"A new album from the Green Pajamas is always something to be celebrated, and this 16 song collection is especially welcome given that it’s all brand new material, the majority of which was written and recorded by Jeff Kelly. Not that there’s anything the matter with Joe Ross’s first written contribution since 2011, the gloriously singalong ‘Down to the Ocean’, or Eric Lichter’s excellent contributions ‘Sunlight’ and ‘Lover’s Lease’; but, well, even George Harrison only wrote one song per side for the White Album, and when there’s a songwriter of the calibre of Jeff Kelly in the band and he’s obviously hit on a rich seam, it makes sense to give him his head.
And head music is definitely what this record is all about. Readers will no doubt fondly remember the string of outrageously psychedelic albums the Pajamas recorded in the late ‘90s for what was at the time the next best thing to an in-house Ptolemaic Terrascope record label, Tony Dale’s Camera Obscura. ‘Strung Behind the Sun’ was a personal favourite, and it’s no coincidence that most of that was written by Jeff too. The new album is intentionally intended to recapture the whimsical experimental psychedelia that pervaded the band’s records of that era, and is sprinkled with appropriately exotic instrumentation, strong vocal harmonies and occasional birdsong, rainstorms and sound effects thrown in for good measure. It’s never less than glorious, and when Jeff kicks in with some of his trademark electric guitar licks it becomes absolutely outstanding: ‘Art School Blues 1979’, ‘High Tea With Miss Ava G’ and the album’s finest moment amongst a slew of fine moments, ‘Just To This’ with its middle-eastern backing, fine drumming and killer guitar break are all songs to treasure amongst a veritable treasury of songs.

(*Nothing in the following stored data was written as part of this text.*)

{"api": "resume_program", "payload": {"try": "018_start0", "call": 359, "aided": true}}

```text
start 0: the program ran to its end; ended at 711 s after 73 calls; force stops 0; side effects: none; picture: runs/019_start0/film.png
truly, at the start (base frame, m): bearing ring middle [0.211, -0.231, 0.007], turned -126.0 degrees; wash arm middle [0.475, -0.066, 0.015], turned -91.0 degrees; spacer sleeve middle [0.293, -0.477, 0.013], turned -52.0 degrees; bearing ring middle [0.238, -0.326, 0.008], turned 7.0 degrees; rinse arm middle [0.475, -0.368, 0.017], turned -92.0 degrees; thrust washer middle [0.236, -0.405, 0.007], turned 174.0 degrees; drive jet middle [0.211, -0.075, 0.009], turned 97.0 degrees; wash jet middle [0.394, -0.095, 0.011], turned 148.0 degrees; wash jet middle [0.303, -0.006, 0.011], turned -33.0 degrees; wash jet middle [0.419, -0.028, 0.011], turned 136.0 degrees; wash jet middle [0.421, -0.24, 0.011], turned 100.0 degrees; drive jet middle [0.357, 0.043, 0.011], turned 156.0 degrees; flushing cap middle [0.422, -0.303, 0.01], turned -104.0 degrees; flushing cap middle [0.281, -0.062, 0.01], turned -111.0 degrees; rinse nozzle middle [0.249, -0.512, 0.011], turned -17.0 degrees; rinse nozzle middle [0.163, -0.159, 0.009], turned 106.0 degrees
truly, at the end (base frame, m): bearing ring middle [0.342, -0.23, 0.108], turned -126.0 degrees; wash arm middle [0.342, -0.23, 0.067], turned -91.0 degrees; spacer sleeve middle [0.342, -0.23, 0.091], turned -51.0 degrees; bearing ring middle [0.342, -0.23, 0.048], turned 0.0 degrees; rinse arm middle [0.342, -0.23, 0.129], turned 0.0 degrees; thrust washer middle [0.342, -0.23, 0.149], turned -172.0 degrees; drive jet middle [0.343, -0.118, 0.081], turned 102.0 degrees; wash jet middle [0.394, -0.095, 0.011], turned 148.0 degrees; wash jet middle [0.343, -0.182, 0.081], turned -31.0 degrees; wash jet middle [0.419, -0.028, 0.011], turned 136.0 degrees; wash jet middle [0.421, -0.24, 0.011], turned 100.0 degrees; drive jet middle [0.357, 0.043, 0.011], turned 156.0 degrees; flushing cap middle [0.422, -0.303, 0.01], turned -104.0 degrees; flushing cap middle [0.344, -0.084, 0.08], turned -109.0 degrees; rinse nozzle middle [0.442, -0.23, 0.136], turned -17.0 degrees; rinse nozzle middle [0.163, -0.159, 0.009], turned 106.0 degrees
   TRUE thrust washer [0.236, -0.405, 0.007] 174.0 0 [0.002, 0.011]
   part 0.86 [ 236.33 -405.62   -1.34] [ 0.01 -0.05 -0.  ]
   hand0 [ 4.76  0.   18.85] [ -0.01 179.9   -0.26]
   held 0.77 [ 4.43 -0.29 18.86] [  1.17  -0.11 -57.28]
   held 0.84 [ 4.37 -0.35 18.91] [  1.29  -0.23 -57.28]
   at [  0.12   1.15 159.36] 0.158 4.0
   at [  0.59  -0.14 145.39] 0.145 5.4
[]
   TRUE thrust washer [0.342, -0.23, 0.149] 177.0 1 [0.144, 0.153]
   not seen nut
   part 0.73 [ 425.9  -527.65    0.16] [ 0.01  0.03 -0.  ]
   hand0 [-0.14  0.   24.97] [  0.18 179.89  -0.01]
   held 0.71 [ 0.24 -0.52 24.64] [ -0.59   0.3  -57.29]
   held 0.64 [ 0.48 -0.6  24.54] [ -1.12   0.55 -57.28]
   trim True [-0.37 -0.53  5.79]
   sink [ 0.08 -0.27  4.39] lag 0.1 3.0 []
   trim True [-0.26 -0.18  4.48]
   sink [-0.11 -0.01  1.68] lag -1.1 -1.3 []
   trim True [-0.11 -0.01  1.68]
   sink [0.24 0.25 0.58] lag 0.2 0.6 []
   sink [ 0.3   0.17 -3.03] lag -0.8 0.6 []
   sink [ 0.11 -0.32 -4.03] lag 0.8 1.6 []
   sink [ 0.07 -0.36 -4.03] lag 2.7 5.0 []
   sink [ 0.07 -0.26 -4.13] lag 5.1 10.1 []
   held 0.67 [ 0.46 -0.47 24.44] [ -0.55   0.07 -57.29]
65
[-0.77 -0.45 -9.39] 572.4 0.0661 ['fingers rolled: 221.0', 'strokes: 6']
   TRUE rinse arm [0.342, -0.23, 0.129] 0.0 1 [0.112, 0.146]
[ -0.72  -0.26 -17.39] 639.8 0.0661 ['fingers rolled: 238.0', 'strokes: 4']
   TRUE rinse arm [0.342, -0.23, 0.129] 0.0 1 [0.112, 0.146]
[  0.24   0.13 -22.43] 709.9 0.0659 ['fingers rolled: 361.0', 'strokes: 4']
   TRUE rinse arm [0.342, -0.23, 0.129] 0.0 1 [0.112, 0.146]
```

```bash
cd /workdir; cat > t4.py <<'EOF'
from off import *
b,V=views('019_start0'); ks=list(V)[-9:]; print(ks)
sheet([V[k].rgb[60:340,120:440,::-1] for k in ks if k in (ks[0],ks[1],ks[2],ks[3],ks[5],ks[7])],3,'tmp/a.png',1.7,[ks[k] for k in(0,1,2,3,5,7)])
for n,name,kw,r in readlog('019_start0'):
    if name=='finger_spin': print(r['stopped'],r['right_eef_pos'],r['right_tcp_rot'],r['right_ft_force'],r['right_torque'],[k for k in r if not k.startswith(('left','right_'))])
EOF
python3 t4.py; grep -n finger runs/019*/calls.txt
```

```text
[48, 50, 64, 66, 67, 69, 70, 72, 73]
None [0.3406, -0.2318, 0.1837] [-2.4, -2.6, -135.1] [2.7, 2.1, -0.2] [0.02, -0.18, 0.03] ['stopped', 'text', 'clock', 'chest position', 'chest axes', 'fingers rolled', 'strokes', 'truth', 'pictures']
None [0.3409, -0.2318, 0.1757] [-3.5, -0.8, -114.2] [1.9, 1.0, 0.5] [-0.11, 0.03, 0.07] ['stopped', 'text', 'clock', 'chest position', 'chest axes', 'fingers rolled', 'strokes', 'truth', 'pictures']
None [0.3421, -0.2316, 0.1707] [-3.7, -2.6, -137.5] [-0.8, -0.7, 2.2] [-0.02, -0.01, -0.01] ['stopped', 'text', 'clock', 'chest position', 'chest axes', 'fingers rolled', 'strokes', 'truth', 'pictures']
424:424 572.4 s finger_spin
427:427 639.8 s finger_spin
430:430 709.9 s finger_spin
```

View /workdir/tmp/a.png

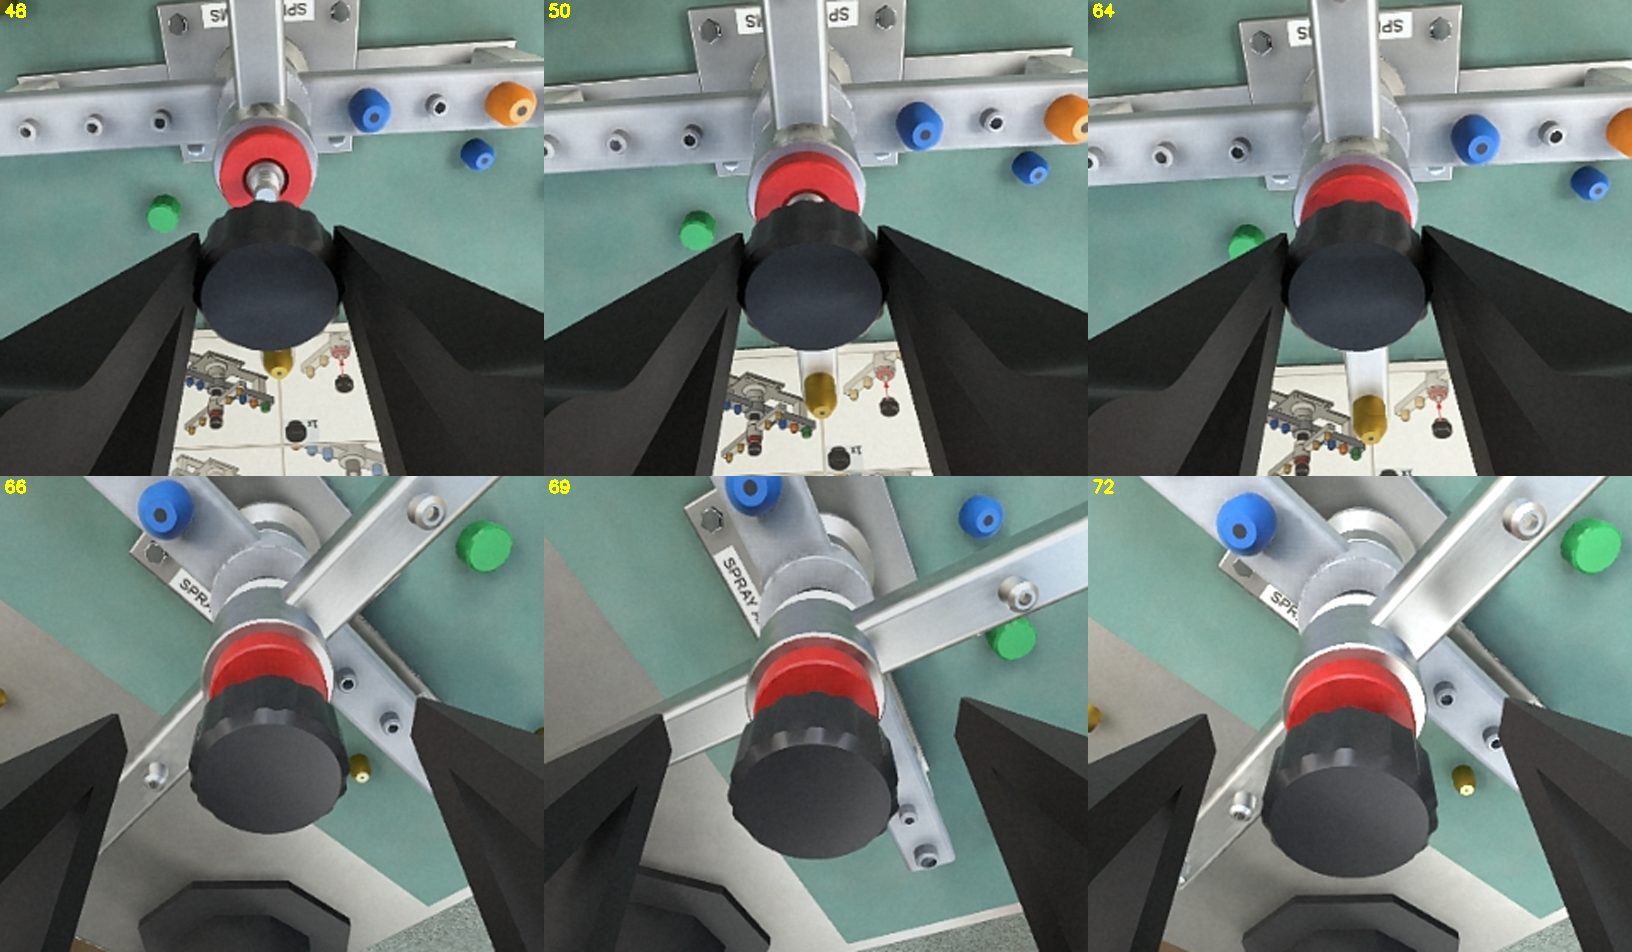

Elsewhere ‘That’s Why Celia Can’t Fly’ has a Byrdsian jangle; ‘I’d Rather Be In The Sun’ is piano-led with hauntingly echoed vocals which adds a dash of melancholy – and fittingly bleeds into the next song ‘High Tea With Miss Ava G’ courtesy of the sound of a Portuguese rainstorm, which is a particularly Jeff thing to do. ‘Why Did You Do It’ has a heavier vibe and ‘I Don’t Believe You’ chills with a backwards girls school choir, and it’s left to ‘Hello, Hello’ and ‘Falling In And Out of Love’, both supremely Beatles-esque, simply great pop songs, to lift the spirits before the closing ‘Holly.
Released at a time when the world is debating the merits of vaccinations, this is exactly the shot in the arm we all need, guaranteed to put a smile on your face, make you long throw your arms around your loved ones and get us all up and dancing. Or at least nodding along, given that we’re all getting older."